The National Institute for Genetic Medicine (INMEGEN) recently inaugurated the Genetic Diagnosis Lab (LDG) an institution offering diagnosis, prognosis and follow up of diseases for the population. According to a press release from the Health Ministry website, Carmen Alaez, chief of the LDG highlighted that a specialized team of professionals and an adequate infrastructure and certifications make this center unique in the Mexican health industry and a national reference that potentially could become a leading genetic lab in Latin America.

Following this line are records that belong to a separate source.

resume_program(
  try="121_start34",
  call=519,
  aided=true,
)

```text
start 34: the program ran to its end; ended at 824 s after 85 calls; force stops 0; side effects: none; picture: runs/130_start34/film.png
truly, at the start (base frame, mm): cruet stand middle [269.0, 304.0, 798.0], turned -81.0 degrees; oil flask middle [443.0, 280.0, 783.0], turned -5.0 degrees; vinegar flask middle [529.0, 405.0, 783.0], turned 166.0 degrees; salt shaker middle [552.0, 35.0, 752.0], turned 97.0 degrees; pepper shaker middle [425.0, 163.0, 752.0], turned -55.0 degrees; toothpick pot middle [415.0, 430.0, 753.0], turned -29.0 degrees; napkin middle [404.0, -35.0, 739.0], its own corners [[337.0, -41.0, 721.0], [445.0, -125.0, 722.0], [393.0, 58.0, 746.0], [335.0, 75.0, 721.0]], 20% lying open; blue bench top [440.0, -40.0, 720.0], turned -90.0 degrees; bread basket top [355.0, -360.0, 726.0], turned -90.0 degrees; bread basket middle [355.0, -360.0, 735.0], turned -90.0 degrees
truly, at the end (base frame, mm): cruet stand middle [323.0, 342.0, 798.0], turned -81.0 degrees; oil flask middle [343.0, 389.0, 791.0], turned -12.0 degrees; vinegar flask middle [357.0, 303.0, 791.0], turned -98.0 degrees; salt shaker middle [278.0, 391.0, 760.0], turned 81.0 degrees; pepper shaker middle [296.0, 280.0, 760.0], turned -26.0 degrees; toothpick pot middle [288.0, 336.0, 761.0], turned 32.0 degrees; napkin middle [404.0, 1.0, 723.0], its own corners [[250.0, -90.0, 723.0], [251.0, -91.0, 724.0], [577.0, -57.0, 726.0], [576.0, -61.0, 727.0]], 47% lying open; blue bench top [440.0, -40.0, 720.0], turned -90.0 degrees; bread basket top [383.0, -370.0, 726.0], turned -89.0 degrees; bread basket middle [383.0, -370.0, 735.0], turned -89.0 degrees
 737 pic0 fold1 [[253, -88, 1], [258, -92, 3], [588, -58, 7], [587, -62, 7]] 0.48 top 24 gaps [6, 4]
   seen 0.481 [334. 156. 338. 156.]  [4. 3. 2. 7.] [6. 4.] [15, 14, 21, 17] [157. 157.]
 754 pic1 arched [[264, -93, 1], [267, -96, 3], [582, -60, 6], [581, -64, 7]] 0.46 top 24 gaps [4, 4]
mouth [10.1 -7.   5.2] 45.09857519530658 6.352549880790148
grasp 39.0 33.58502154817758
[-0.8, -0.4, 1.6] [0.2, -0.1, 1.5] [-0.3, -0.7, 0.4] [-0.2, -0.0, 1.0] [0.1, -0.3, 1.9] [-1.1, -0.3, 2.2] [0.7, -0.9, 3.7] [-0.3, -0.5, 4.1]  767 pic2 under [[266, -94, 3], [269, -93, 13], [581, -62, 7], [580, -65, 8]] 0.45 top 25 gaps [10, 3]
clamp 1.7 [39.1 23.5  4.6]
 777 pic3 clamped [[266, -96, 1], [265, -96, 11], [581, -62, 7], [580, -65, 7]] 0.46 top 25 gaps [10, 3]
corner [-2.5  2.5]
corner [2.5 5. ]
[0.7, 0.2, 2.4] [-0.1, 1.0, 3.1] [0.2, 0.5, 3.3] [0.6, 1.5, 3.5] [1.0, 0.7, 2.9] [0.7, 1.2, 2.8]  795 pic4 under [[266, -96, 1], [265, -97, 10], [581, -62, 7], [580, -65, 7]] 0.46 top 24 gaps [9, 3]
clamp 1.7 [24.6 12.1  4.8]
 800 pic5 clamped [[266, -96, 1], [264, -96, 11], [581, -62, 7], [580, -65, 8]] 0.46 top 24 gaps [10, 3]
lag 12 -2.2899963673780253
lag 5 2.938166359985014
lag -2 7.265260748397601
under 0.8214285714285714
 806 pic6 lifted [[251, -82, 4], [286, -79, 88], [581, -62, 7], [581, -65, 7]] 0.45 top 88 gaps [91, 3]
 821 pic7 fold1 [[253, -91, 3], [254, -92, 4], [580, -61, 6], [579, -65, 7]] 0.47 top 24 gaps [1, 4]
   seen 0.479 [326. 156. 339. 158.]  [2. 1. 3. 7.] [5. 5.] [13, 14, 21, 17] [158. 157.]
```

The lab has a catalogue of over 100 genetic studies and the capacity to analyze 4,800 genes associated with different monogenetic disorders and around 94 genes related to hereditary cancer predisposition syndromes.
During research undertaken early this year by the IMSS Biomedical Research Center, it was discovered that the most frequent genetic diseases within their right holders were Edward´s Syndrome, hemophilia, muscular atrophies, lysosomal diseases, Turner syndrome, thalassemia and achondroplasia. According to IMSS, an average of 100 cases of rare diseases are detected every year and most of them are of genetic origin. However, this number may vary because many patients are not correctly diagnosed.
The LDG will offer support to public and private institutions with advanced tools to improve the discovery and understanding of genetic conditions in the Mexican population. It will operate by the highest standards in protection of patient rights over their samples and genetic information.
During the inauguration event the INMEGEN Director General, Xavier Soberón, mentioned this new laboratory represents an important achievement for the institution and it is essential for the creation of knowledge, new technology and service.